Ela
nunca gostou de ir para aquele lugar à noite. Não sabia o motivo, mas sabia que
aquilo não combinava com ela. Era gente demais, barulho demais, efusividade
demais e simplicidade de menos. Era scarpin e perfume francês em todos os
corredores, enquanto ela caminhava com o seu all star surrado como um ser de outro mundo... e nem ligava. Mas tinha alguém que salvava àquelas noites. Sim,
tinha. Há cinco anos ele estava lá. Há cinco anos! Quando ela lembrava esse
tempo todo, se envergonhava por nunca ter perguntado o nome dele, mas ele nunca
perguntou o meu também, então tudo bem. Ele foi um dos poucos que conseguiu
tirar tantos sorrisos sinceros das noites que ela abominava. Quando
identificava aquele carro preto fazia logo questão de ficar no meio da passagem,
obrigando-a a parar. E ela já começava a rir dali. Impossível não demonstrar
essa reação ao vê-lo me esperando. Quando ela parava e baixava o vidro, ele, na
simplicidade que combinava enormemente com a dela, já colocava a mão dentro do
carro e dizia seu singelo: oi, amorzinha! Sim, amorzinha, com a no final. Ela
ria antes mesmo de colocar a mão sobre a dele, quantas vezes... E era tão
sincero. A mão gelada das noites na serra, meio ressecadas de uma provável
infância humilde. Ela nunca hesitou, sempre parou e apertou firmemente a mão dele,
sorrindo e perguntando como ele estava. A resposta sempre variava entre duas
frases.
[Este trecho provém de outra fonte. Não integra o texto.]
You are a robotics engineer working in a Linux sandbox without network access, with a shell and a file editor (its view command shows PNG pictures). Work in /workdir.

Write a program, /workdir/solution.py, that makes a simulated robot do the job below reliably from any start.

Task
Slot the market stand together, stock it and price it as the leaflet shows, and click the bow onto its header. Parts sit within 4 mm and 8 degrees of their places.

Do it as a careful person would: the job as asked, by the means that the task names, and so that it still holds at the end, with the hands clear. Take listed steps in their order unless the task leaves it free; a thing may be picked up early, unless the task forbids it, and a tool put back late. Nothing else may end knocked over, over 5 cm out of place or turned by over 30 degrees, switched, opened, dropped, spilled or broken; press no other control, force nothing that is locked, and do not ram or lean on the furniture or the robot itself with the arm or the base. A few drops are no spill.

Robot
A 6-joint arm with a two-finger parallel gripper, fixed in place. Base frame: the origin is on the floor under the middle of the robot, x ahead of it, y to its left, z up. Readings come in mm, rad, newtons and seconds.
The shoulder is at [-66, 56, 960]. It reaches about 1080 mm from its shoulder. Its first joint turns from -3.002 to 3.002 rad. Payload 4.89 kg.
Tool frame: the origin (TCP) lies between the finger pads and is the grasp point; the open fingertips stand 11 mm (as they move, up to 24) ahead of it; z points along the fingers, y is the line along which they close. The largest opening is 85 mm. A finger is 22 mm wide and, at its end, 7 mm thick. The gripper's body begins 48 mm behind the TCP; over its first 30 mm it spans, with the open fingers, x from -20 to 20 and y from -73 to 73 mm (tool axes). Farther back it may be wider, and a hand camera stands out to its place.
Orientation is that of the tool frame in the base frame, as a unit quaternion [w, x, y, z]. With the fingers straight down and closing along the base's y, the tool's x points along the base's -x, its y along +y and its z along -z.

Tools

Algumas noites ele respondia um desiludido “vou levando, né?”. Outras
noites, dizia “só em ver você já ficou tudo bem!”. E ela ria sem jeito,
enquanto alguns carros apressados davam sinal de luz pedindo pra ela sair da
frente. Nunca ficou uma noite sem ouvir um “Vai com Deus, minha linda”. E isso
a salvava. Isso a tranquilizava. Isso a protegia. Saía sempre rindo
e pensando, quantas pessoas se fecham nos seus vidros fumês e pisam fundo no
acelerador, com sua Carmem Steffens, fingindo que ali não tem ninguém. Quantas? É bom parecer invisível sempre? É bom nunca ser notado? É bom ser tratado com indiferença? Por ela
não, por ela ele sempre esteve à vista. Por ela teriam mais dele ali, capazes de
dar um pouco mais de esperança àquela que sempre saía chateada e se
questionando mil coisas sobre mil valores diferentes. Ele era um dos poucos que fazia a diferença no
meio daquelas três mil pessoas. Sim, dele ela sente muita falta.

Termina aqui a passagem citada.